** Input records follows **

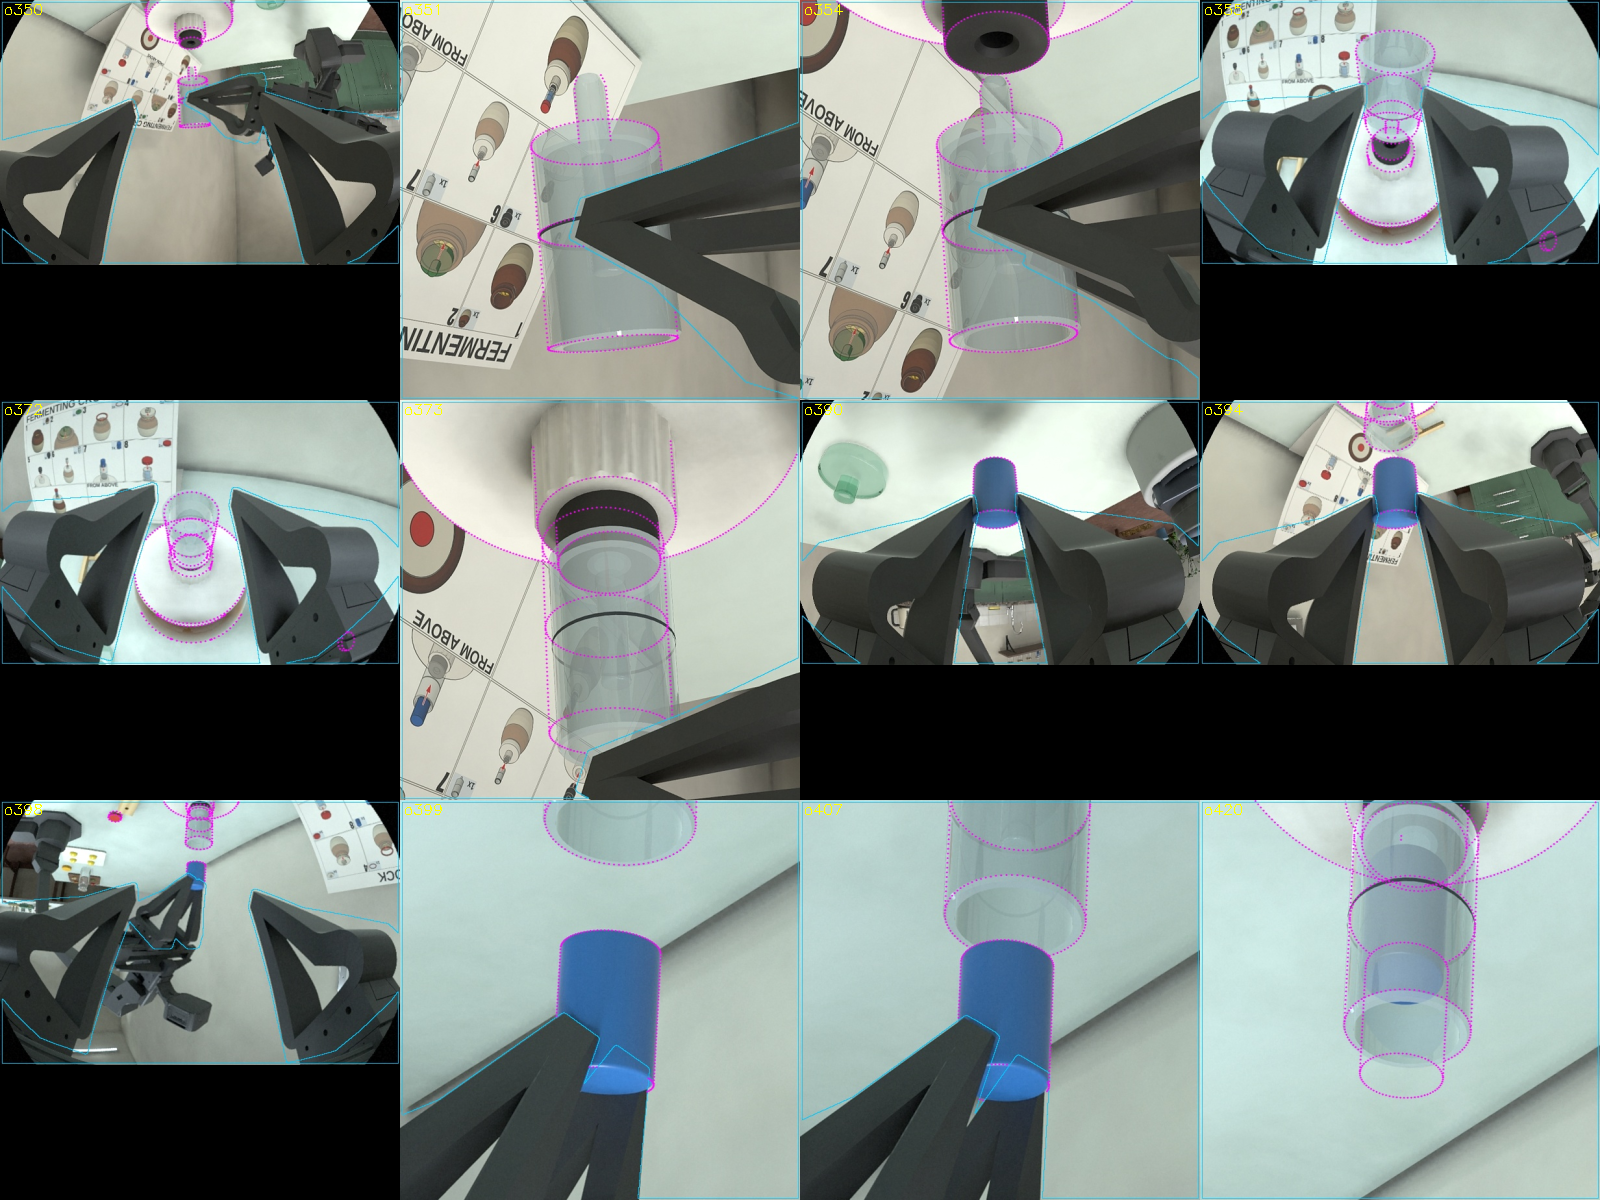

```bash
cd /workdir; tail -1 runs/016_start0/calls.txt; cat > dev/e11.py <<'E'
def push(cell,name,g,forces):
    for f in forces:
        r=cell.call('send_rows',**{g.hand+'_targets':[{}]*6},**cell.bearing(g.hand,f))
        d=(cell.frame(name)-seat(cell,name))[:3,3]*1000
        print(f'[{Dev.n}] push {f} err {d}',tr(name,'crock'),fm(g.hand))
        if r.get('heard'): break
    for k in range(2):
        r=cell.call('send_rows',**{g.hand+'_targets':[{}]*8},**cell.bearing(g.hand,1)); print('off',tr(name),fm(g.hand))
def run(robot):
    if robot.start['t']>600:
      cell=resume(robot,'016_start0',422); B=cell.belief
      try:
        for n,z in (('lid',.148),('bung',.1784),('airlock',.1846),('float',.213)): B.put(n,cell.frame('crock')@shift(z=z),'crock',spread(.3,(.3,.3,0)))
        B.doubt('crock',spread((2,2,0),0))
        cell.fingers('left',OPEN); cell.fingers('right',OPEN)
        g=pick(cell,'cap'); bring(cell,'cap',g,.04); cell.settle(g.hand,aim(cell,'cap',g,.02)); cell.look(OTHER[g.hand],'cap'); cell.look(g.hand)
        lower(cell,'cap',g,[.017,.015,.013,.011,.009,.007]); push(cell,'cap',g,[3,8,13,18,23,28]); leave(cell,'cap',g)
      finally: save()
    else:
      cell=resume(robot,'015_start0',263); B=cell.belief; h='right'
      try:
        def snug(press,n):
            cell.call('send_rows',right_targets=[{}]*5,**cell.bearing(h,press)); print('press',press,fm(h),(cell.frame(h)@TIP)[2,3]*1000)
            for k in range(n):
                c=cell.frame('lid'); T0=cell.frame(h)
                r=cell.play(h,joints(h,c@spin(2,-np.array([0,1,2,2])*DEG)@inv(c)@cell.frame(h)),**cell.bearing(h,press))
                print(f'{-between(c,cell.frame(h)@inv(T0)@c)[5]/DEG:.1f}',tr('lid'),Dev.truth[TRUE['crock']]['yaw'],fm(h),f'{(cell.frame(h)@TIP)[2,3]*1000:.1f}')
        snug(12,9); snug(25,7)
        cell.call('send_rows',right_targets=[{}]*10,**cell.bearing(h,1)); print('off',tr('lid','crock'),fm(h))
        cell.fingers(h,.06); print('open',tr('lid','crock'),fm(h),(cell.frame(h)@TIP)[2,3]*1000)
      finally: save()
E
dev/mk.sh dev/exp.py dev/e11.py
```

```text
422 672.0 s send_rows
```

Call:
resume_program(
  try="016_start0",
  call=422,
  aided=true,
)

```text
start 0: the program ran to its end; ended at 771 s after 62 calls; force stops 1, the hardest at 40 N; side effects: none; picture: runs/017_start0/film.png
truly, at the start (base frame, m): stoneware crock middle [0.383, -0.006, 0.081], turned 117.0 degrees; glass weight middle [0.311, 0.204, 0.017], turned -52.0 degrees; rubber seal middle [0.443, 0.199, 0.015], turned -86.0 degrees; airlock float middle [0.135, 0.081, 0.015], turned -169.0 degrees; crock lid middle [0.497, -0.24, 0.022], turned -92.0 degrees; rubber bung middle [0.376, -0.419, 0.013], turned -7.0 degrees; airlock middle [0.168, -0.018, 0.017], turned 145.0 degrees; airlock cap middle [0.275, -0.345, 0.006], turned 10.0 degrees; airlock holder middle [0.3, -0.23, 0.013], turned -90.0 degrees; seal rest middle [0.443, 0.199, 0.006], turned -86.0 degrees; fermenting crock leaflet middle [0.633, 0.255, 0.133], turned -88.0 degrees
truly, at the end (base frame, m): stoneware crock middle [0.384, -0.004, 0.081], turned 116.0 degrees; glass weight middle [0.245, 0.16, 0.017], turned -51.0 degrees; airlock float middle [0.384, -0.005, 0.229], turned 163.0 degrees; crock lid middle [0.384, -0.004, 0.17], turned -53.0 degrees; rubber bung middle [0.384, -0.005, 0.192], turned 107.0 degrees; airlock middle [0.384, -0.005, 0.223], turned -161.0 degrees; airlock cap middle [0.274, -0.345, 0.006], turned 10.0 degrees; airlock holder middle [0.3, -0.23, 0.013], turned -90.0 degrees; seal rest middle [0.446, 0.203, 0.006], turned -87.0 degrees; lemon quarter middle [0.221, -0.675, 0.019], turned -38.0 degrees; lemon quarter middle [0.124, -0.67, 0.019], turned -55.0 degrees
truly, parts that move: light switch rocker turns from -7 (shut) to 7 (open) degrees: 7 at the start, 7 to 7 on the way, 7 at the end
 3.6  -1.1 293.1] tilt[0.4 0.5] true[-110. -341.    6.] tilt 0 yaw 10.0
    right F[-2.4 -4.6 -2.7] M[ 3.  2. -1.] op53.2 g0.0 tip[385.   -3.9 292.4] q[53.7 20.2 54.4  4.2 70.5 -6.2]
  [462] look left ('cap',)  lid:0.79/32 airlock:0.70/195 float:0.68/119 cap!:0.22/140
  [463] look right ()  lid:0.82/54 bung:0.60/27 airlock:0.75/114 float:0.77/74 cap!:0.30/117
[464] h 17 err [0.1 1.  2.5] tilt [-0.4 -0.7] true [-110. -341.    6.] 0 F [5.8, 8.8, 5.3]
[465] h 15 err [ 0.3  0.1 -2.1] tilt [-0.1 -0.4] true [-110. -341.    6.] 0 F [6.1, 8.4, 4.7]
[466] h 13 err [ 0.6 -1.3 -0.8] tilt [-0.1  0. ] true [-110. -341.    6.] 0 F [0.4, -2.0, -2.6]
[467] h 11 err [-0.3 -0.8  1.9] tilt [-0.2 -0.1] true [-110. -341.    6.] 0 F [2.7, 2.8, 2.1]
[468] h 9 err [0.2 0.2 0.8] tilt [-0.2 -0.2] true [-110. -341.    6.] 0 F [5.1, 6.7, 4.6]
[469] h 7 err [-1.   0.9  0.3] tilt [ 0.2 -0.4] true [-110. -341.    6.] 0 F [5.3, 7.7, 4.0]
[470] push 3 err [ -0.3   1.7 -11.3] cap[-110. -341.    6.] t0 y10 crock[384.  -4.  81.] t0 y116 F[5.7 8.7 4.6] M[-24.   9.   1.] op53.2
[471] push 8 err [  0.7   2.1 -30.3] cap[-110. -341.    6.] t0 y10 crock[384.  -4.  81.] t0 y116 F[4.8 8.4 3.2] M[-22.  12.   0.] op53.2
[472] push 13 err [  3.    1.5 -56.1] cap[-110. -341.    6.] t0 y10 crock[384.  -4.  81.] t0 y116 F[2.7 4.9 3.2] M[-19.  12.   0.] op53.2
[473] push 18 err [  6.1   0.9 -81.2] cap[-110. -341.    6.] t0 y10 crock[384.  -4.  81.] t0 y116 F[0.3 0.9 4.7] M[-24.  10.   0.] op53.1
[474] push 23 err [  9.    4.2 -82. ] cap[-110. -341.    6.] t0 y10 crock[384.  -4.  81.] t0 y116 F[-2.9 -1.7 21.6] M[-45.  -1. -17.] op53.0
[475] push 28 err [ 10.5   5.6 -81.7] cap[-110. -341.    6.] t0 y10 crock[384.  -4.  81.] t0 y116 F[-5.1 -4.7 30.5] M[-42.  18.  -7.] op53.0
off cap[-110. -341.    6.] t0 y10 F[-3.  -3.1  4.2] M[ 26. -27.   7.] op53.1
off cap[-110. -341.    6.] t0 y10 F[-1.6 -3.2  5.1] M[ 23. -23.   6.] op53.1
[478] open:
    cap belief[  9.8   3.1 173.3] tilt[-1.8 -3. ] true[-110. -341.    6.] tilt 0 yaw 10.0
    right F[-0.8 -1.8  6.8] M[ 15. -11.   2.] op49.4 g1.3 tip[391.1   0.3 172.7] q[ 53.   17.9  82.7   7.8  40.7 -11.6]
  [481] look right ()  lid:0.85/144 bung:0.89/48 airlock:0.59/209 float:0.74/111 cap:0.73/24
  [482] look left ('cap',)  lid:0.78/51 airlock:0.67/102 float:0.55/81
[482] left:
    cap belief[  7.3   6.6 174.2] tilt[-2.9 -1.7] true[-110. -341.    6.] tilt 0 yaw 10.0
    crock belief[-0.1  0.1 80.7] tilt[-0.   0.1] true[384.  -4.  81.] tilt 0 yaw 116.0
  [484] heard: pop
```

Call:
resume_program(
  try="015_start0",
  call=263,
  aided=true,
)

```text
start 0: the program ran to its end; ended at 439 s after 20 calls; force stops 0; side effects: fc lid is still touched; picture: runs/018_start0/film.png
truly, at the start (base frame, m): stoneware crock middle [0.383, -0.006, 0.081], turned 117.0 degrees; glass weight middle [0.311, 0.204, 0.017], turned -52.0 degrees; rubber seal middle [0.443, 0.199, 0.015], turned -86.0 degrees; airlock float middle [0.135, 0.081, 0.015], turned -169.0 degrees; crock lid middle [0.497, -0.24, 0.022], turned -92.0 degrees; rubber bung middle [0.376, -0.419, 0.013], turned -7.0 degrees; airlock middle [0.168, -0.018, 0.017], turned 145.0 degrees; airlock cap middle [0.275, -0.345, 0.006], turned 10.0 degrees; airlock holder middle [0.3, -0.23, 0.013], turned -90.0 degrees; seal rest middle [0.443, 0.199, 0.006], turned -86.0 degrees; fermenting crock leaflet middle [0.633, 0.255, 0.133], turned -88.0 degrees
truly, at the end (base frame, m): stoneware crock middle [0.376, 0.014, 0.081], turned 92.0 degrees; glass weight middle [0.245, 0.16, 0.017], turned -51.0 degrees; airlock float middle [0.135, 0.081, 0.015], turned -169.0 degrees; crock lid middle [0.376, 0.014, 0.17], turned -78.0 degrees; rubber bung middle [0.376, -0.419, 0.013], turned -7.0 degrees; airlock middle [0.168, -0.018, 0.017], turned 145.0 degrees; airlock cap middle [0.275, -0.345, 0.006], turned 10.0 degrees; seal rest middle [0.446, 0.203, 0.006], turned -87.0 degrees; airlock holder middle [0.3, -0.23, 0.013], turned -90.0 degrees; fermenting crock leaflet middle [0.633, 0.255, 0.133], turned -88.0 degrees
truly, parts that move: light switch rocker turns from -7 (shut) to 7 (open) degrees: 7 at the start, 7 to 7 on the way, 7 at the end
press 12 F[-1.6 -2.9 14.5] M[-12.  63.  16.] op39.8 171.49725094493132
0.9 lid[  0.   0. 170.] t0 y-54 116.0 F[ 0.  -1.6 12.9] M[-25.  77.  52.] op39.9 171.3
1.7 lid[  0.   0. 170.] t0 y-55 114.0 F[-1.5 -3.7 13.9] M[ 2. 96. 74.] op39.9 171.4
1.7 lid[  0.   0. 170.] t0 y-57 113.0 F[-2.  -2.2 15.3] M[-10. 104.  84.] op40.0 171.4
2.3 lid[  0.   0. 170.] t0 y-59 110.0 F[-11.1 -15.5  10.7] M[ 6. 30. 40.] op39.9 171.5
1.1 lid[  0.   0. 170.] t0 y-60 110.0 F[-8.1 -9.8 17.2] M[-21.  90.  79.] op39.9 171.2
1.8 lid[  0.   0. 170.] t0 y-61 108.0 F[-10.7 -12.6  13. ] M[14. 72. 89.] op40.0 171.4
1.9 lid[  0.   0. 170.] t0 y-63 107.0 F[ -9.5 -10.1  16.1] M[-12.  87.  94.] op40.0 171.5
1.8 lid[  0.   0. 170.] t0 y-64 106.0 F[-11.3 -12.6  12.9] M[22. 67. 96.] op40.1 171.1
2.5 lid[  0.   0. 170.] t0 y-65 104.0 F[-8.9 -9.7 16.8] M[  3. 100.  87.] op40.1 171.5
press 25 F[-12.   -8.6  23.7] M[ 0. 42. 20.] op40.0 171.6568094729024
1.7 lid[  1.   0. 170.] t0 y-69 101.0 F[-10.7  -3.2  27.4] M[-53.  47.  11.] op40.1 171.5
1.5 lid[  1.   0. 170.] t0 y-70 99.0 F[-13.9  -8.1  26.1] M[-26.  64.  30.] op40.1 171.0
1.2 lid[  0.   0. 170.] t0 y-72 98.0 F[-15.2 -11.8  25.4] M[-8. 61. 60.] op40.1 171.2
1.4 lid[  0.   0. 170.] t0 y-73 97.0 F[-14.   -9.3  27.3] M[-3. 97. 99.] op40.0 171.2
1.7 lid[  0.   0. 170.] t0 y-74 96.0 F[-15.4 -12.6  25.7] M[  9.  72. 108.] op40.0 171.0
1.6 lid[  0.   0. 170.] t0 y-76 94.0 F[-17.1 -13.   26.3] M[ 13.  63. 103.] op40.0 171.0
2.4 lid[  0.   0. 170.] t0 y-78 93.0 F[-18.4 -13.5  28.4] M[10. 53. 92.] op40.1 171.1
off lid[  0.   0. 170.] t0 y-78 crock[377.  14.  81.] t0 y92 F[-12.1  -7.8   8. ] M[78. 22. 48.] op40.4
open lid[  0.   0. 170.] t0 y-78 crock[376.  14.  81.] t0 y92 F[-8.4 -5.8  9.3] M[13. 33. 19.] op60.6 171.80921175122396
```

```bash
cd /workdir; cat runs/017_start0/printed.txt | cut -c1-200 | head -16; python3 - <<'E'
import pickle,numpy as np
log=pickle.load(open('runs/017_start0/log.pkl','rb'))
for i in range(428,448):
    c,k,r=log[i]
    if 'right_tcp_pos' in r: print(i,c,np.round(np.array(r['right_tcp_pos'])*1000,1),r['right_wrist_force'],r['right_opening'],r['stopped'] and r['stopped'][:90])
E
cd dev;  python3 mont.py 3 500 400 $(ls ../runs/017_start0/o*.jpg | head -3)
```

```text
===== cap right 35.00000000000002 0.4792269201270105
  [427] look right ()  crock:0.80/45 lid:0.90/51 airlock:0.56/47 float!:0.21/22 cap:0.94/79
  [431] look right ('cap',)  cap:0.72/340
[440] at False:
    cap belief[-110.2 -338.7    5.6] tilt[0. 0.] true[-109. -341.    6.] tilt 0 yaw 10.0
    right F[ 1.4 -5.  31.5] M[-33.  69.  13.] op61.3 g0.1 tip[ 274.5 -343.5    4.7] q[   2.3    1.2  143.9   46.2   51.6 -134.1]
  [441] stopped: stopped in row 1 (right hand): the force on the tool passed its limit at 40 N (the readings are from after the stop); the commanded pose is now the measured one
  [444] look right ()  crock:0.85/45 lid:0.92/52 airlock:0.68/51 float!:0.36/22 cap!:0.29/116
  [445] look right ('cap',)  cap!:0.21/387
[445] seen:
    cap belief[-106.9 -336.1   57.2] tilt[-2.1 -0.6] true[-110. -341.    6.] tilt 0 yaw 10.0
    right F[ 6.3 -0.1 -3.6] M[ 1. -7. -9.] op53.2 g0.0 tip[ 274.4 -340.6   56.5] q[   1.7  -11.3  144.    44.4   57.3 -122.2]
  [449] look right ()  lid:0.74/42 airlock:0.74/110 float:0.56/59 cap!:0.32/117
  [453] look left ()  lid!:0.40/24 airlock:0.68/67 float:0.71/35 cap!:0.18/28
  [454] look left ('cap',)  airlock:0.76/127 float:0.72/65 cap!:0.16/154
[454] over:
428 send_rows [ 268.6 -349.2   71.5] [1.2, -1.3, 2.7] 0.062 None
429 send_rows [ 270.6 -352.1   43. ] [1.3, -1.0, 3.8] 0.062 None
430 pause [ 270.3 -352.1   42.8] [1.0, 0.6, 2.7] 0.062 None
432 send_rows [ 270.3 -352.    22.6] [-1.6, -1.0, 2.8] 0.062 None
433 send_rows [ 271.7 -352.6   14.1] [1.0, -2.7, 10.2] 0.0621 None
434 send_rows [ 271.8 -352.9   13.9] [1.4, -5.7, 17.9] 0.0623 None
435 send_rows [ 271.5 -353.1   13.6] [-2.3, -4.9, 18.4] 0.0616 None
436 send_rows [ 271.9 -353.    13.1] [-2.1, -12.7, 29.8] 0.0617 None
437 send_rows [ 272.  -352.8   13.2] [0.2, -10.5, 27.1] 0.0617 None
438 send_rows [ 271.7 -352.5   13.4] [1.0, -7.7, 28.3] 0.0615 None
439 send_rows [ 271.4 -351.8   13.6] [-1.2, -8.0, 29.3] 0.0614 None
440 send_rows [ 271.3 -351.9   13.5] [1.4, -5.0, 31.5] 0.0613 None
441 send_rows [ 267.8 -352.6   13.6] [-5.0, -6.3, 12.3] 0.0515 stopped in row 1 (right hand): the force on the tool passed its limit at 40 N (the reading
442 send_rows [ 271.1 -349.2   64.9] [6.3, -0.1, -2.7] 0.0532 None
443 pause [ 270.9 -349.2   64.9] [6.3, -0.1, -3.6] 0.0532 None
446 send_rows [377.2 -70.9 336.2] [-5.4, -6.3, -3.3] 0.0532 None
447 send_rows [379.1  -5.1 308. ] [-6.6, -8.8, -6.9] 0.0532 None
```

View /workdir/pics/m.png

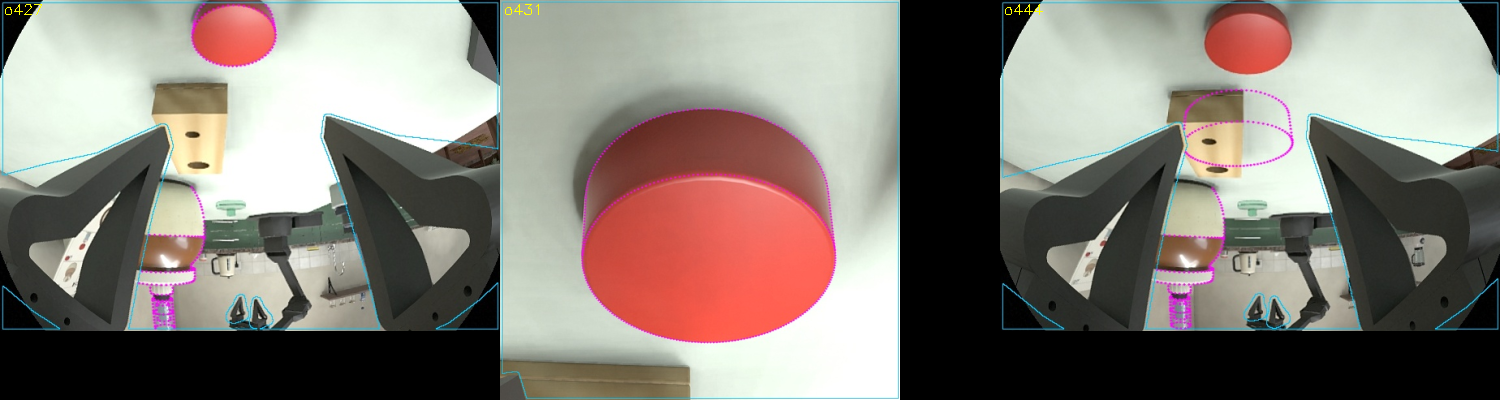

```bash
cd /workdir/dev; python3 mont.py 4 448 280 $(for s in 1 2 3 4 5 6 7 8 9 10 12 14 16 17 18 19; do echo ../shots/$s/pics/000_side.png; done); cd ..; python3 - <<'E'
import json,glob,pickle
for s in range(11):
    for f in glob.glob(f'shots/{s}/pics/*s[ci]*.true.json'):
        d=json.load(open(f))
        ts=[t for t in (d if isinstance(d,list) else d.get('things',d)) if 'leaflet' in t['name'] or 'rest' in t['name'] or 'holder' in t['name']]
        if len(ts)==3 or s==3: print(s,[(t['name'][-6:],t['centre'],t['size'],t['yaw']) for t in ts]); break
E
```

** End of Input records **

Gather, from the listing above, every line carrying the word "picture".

start 0: the program ran to its end; ended at 771 s after 62 calls; force stops 1, the hardest at 40 N; side effects: none; picture: runs/017_start0/film.png
start 0: the program ran to its end; ended at 439 s after 20 calls; force stops 0; side effects: fc lid is still touched; picture: runs/018_start0/film.png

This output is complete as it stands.